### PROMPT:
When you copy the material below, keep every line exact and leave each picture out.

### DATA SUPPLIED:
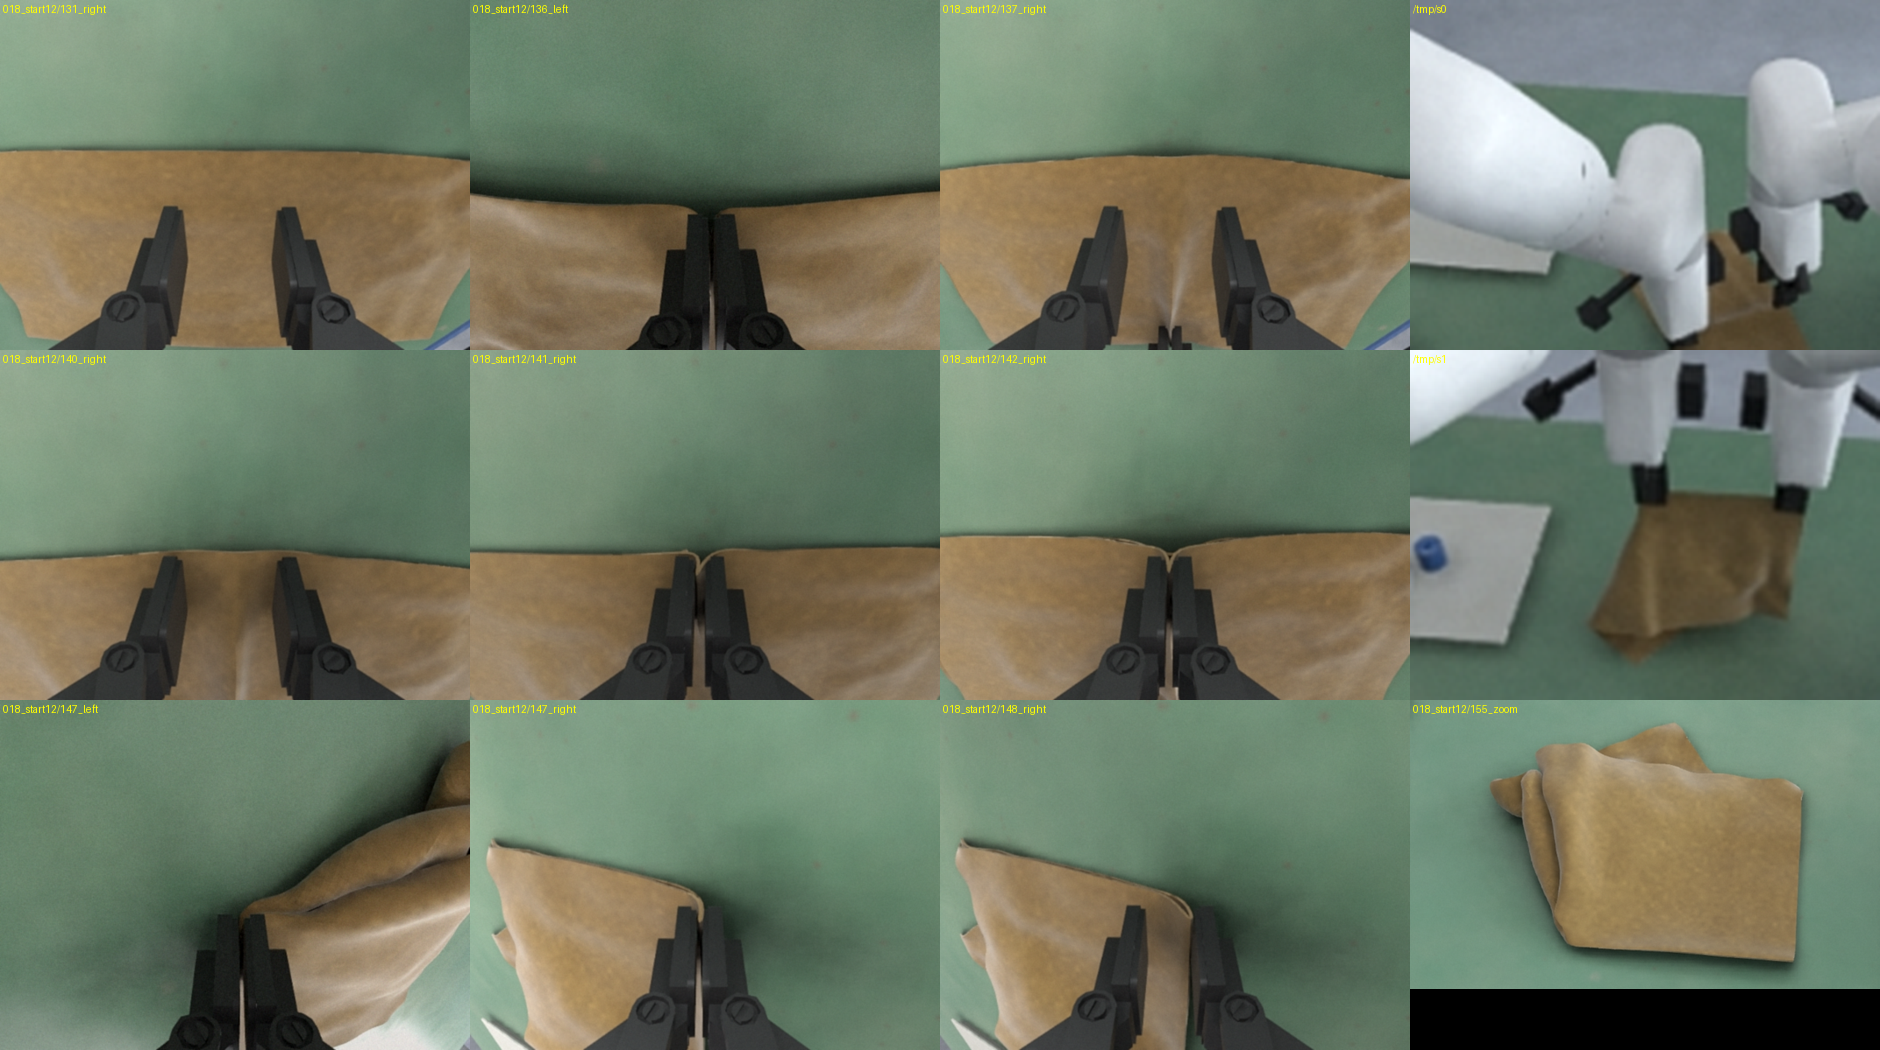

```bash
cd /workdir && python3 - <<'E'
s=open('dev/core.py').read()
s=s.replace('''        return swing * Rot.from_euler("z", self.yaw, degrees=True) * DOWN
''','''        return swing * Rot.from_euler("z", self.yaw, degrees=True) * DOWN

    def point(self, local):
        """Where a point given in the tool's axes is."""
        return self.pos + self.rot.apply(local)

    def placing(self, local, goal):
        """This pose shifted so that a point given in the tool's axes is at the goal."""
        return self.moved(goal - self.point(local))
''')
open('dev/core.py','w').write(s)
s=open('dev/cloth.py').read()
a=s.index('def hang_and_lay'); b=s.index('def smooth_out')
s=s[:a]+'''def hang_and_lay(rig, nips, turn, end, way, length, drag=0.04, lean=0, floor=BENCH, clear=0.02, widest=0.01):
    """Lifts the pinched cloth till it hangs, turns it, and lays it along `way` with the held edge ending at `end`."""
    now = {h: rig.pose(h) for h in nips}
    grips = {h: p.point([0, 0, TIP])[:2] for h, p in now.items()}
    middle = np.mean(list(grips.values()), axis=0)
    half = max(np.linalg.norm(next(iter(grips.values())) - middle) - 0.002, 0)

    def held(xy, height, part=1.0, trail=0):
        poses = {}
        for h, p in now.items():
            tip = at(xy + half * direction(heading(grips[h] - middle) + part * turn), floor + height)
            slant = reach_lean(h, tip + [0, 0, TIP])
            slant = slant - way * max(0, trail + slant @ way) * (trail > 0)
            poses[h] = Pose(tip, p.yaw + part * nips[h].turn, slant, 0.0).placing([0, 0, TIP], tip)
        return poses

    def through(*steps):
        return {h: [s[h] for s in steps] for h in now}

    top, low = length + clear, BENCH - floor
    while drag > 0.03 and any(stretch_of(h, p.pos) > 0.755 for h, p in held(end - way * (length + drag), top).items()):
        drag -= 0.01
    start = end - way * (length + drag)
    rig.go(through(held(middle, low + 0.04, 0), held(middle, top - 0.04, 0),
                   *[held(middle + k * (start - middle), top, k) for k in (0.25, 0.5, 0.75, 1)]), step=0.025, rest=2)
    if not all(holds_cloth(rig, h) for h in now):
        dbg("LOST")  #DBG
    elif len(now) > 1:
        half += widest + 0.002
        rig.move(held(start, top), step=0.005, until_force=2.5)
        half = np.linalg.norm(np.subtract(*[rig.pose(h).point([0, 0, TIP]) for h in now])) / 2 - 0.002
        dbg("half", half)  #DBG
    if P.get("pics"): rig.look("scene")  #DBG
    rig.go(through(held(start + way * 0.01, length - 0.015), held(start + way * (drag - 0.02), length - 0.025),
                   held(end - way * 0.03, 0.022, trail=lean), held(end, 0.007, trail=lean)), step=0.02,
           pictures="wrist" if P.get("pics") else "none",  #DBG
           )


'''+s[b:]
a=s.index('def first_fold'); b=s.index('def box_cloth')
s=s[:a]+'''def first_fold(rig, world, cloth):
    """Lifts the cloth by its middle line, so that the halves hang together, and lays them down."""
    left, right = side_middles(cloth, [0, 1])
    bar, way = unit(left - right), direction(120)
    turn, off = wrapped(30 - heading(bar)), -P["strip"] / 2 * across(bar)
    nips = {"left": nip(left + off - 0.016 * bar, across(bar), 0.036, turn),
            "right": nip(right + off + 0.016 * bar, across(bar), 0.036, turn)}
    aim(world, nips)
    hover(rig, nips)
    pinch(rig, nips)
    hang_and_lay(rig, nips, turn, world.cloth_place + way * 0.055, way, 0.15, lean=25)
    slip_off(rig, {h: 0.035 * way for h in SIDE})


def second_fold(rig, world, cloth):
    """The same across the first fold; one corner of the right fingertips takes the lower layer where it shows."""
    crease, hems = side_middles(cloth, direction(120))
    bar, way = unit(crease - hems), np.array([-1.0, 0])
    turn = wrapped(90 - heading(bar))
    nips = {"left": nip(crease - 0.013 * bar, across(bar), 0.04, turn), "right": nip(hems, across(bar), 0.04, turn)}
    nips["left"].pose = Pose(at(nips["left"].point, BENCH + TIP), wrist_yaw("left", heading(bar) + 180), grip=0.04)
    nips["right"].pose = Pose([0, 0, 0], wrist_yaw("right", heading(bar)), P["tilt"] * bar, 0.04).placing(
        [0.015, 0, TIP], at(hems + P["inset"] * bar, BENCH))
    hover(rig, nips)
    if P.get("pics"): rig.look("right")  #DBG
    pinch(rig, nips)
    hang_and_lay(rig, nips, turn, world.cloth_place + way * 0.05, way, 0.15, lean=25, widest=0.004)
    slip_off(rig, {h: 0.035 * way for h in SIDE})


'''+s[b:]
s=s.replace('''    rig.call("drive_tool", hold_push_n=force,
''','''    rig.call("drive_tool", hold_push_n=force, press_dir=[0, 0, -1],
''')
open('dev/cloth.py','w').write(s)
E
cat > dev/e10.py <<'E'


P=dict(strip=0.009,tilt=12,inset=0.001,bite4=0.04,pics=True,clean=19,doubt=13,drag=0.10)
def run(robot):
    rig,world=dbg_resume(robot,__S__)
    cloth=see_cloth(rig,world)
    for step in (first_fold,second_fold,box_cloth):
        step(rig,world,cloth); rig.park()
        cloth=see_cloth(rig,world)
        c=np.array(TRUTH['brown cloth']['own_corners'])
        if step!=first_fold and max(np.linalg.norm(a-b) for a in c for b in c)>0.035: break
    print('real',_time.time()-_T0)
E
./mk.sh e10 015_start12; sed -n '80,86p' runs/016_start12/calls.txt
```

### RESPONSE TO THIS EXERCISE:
```bash
cd /workdir && python3 - <<'E'
s=open('dev/core.py').read()
s=s.replace('''        return swing * Rot.from_euler("z", self.yaw, degrees=True) * DOWN
''','''        return swing * Rot.from_euler("z", self.yaw, degrees=True) * DOWN

    def point(self, local):
        """Where a point given in the tool's axes is."""
        return self.pos + self.rot.apply(local)

    def placing(self, local, goal):
        """This pose shifted so that a point given in the tool's axes is at the goal."""
        return self.moved(goal - self.point(local))
''')
open('dev/core.py','w').write(s)
s=open('dev/cloth.py').read()
a=s.index('def hang_and_lay'); b=s.index('def smooth_out')
s=s[:a]+'''def hang_and_lay(rig, nips, turn, end, way, length, drag=0.04, lean=0, floor=BENCH, clear=0.02, widest=0.01):
    """Lifts the pinched cloth till it hangs, turns it, and lays it along `way` with the held edge ending at `end`."""
    now = {h: rig.pose(h) for h in nips}
    grips = {h: p.point([0, 0, TIP])[:2] for h, p in now.items()}
    middle = np.mean(list(grips.values()), axis=0)
    half = max(np.linalg.norm(next(iter(grips.values())) - middle) - 0.002, 0)

    def held(xy, height, part=1.0, trail=0):
        poses = {}
        for h, p in now.items():
            tip = at(xy + half * direction(heading(grips[h] - middle) + part * turn), floor + height)
            slant = reach_lean(h, tip + [0, 0, TIP])
            slant = slant - way * max(0, trail + slant @ way) * (trail > 0)
            poses[h] = Pose(tip, p.yaw + part * nips[h].turn, slant, 0.0).placing([0, 0, TIP], tip)
        return poses

    def through(*steps):
        return {h: [s[h] for s in steps] for h in now}

    top, low = length + clear, BENCH - floor
    while drag > 0.03 and any(stretch_of(h, p.pos) > 0.755 for h, p in held(end - way * (length + drag), top).items()):
        drag -= 0.01
    start = end - way * (length + drag)
    rig.go(through(held(middle, low + 0.04, 0), held(middle, top - 0.04, 0),
                   *[held(middle + k * (start - middle), top, k) for k in (0.25, 0.5, 0.75, 1)]), step=0.025, rest=2)
    if not all(holds_cloth(rig, h) for h in now):
        dbg("LOST")  #DBG
    elif len(now) > 1:
        half += widest + 0.002
        rig.move(held(start, top), step=0.005, until_force=2.5)
        half = np.linalg.norm(np.subtract(*[rig.pose(h).point([0, 0, TIP]) for h in now])) / 2 - 0.002
        dbg("half", half)  #DBG
    if P.get("pics"): rig.look("scene")  #DBG
    rig.go(through(held(start + way * 0.01, length - 0.015), held(start + way * (drag - 0.02), length - 0.025),
                   held(end - way * 0.03, 0.022, trail=lean), held(end, 0.007, trail=lean)), step=0.02,
           pictures="wrist" if P.get("pics") else "none",  #DBG
           )


'''+s[b:]
a=s.index('def first_fold'); b=s.index('def box_cloth')
s=s[:a]+'''def first_fold(rig, world, cloth):
    """Lifts the cloth by its middle line, so that the halves hang together, and lays them down."""
    left, right = side_middles(cloth, [0, 1])
    bar, way = unit(left - right), direction(120)
    turn, off = wrapped(30 - heading(bar)), -P["strip"] / 2 * across(bar)
    nips = {"left": nip(left + off - 0.016 * bar, across(bar), 0.036, turn),
            "right": nip(right + off + 0.016 * bar, across(bar), 0.036, turn)}
    aim(world, nips)
    hover(rig, nips)
    pinch(rig, nips)
    hang_and_lay(rig, nips, turn, world.cloth_place + way * 0.055, way, 0.15, lean=25)
    slip_off(rig, {h: 0.035 * way for h in SIDE})


def second_fold(rig, world, cloth):
    """The same across the first fold; one corner of the right fingertips takes the lower layer where it shows."""
    crease, hems = side_middles(cloth, direction(120))
    bar, way = unit(crease - hems), np.array([-1.0, 0])
    turn = wrapped(90 - heading(bar))
    nips = {"left": nip(crease - 0.013 * bar, across(bar), 0.04, turn), "right": nip(hems, across(bar), 0.04, turn)}
    nips["left"].pose = Pose(at(nips["left"].point, BENCH + TIP), wrist_yaw("left", heading(bar) + 180), grip=0.04)
    nips["right"].pose = Pose([0, 0, 0], wrist_yaw("right", heading(bar)), P["tilt"] * bar, 0.04).placing(
        [0.015, 0, TIP], at(hems + P["inset"] * bar, BENCH))
    hover(rig, nips)
    if P.get("pics"): rig.look("right")  #DBG
    pinch(rig, nips)
    hang_and_lay(rig, nips, turn, world.cloth_place + way * 0.05, way, 0.15, lean=25, widest=0.004)
    slip_off(rig, {h: 0.035 * way for h in SIDE})


'''+s[b:]
s=s.replace('''    rig.call("drive_tool", hold_push_n=force,
''','''    rig.call("drive_tool", hold_push_n=force, press_dir=[0, 0, -1],
''')
open('dev/cloth.py','w').write(s)
E
cat > dev/e10.py <<'E'


P=dict(strip=0.009,tilt=12,inset=0.001,bite4=0.04,pics=True,clean=19,doubt=13,drag=0.10)
def run(robot):
    rig,world=dbg_resume(robot,__S__)
    cloth=see_cloth(rig,world)
    for step in (first_fold,second_fold,box_cloth):
        step(rig,world,cloth); rig.park()
        cloth=see_cloth(rig,world)
        c=np.array(TRUTH['brown cloth']['own_corners'])
        if step!=first_fold and max(np.linalg.norm(a-b) for a in c for b in c)>0.035: break
    print('real',_time.time()-_T0)
E
./mk.sh e10 015_start12; sed -n '80,86p' runs/016_start12/calls.txt
```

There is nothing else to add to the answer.